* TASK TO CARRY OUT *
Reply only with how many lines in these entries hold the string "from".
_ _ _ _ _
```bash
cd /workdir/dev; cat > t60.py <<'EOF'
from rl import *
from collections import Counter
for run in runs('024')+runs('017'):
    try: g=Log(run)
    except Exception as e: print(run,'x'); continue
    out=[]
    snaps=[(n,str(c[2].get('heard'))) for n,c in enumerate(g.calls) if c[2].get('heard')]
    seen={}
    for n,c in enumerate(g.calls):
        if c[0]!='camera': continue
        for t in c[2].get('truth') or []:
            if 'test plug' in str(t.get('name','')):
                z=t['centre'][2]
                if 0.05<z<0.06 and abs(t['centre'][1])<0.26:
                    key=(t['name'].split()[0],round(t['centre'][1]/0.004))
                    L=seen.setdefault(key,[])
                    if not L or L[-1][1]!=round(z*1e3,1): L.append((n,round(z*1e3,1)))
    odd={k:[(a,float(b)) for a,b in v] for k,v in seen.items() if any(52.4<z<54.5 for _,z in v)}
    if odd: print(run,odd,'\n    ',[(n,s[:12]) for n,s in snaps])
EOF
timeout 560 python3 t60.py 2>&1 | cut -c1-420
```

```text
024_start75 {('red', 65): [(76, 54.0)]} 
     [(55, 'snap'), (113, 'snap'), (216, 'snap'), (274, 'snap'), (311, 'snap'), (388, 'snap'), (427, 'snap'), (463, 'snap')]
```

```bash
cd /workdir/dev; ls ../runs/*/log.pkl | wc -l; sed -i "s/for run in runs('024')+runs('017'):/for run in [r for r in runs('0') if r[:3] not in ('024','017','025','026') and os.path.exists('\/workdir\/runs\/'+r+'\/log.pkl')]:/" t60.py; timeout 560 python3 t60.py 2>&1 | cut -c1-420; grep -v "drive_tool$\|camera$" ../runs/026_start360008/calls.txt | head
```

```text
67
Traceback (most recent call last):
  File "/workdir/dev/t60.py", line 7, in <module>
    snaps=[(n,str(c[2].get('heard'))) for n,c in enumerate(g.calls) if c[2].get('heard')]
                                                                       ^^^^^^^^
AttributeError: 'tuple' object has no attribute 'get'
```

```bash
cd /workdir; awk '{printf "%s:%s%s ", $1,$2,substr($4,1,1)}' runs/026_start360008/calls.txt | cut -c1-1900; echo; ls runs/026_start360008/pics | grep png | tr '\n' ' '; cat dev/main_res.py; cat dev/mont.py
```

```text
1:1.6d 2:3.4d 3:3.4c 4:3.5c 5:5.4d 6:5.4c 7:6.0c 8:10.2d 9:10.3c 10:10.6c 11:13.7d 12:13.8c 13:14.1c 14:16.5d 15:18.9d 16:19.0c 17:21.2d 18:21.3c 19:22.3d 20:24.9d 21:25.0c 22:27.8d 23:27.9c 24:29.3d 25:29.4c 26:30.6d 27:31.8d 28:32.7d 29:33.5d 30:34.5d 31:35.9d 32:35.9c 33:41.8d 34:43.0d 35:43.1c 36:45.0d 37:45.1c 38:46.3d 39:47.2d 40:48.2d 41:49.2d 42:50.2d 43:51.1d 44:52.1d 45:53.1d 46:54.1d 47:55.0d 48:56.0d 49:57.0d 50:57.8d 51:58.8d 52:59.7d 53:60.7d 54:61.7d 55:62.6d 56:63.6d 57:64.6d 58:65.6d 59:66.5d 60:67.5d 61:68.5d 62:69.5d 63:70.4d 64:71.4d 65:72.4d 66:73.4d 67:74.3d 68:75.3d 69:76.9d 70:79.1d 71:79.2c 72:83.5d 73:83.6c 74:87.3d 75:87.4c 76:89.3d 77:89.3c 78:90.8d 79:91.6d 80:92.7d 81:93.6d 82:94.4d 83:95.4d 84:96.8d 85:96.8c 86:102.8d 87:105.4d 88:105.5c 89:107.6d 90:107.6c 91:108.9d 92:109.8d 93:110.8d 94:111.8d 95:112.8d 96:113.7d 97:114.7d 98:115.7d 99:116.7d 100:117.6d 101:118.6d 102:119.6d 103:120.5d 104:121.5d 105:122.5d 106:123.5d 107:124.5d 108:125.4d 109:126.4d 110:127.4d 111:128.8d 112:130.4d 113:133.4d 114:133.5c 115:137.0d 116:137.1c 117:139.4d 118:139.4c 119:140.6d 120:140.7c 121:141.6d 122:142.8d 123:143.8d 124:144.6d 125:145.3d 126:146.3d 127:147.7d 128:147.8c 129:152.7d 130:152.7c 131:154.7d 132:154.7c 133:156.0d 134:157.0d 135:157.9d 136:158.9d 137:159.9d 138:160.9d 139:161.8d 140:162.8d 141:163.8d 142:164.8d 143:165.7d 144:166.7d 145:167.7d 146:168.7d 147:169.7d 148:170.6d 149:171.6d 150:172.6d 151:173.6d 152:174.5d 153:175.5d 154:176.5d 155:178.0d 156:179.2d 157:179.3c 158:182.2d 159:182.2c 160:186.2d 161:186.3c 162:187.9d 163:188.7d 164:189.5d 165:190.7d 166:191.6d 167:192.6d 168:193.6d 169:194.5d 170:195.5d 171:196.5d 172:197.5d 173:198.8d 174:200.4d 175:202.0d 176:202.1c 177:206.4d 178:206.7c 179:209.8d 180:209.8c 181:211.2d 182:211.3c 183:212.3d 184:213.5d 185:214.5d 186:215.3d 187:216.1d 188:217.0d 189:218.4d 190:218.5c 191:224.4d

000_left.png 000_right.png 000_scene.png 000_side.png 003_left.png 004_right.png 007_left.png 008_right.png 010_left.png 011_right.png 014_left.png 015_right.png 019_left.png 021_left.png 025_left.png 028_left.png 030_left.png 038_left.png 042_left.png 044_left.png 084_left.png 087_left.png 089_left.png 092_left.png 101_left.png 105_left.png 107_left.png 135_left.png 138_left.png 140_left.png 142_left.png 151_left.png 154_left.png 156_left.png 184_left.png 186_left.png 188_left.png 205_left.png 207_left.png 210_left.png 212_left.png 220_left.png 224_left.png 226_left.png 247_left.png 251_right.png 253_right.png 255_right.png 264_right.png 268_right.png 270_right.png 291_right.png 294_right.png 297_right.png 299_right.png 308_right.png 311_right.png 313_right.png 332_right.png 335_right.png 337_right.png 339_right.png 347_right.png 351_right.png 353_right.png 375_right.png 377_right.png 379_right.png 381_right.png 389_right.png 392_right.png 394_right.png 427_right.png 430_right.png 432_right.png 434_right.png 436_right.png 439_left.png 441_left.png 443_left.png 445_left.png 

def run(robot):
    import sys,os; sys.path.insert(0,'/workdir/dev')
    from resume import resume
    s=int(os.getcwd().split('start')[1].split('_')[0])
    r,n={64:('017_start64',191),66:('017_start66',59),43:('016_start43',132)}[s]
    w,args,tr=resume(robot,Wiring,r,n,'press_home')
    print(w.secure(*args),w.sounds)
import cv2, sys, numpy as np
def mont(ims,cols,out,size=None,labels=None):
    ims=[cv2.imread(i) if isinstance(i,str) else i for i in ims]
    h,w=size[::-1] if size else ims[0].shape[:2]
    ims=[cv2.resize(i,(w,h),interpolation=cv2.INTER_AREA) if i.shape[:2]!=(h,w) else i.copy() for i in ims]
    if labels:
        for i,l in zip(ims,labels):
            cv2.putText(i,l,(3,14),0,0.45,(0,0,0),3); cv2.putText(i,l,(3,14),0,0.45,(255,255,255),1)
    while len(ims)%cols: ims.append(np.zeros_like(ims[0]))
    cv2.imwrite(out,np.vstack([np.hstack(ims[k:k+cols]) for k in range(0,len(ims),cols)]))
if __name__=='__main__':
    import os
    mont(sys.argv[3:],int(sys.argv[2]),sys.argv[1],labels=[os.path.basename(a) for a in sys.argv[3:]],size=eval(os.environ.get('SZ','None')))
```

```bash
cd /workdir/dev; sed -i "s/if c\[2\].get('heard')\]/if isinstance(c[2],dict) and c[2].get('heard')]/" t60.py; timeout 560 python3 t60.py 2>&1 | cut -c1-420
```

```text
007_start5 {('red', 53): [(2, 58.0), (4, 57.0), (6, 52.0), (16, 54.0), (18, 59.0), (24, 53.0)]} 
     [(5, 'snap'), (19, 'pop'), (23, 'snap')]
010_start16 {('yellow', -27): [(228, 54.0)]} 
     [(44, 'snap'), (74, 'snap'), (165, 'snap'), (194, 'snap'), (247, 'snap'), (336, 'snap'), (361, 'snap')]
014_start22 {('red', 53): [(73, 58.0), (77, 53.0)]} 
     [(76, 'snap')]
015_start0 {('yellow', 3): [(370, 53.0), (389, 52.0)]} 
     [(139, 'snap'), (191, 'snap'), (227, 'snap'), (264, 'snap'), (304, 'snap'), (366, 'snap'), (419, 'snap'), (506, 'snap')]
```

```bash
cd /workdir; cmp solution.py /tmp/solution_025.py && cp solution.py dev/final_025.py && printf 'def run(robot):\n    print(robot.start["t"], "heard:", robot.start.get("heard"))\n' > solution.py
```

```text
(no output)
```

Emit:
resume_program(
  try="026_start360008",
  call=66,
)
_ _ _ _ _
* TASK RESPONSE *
3